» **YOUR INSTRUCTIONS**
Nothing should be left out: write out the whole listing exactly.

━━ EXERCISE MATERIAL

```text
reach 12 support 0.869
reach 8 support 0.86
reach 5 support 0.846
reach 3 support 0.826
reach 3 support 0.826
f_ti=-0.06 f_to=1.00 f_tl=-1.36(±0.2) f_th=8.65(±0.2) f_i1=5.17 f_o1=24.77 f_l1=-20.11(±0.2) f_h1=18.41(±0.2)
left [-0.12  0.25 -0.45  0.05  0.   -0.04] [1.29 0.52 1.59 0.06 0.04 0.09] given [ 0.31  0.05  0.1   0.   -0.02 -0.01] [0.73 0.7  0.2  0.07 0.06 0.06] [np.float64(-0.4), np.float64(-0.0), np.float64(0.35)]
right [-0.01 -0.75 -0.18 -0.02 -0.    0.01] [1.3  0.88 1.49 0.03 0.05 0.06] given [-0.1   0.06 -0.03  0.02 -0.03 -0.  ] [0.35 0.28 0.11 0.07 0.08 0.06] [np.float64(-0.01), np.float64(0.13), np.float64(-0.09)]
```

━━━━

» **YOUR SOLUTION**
```text
reach 12 support 0.869
reach 8 support 0.86
reach 5 support 0.846
reach 3 support 0.826
reach 3 support 0.826
f_ti=-0.06 f_to=1.00 f_tl=-1.36(±0.2) f_th=8.65(±0.2) f_i1=5.17 f_o1=24.77 f_l1=-20.11(±0.2) f_h1=18.41(±0.2)
left [-0.12  0.25 -0.45  0.05  0.   -0.04] [1.29 0.52 1.59 0.06 0.04 0.09] given [ 0.31  0.05  0.1   0.   -0.02 -0.01] [0.73 0.7  0.2  0.07 0.06 0.06] [np.float64(-0.4), np.float64(-0.0), np.float64(0.35)]
right [-0.01 -0.75 -0.18 -0.02 -0.    0.01] [1.3  0.88 1.49 0.03 0.05 0.06] given [-0.1   0.06 -0.03  0.02 -0.03 -0.  ] [0.35 0.28 0.11 0.07 0.08 0.06] [np.float64(-0.01), np.float64(0.13), np.float64(-0.09)]
```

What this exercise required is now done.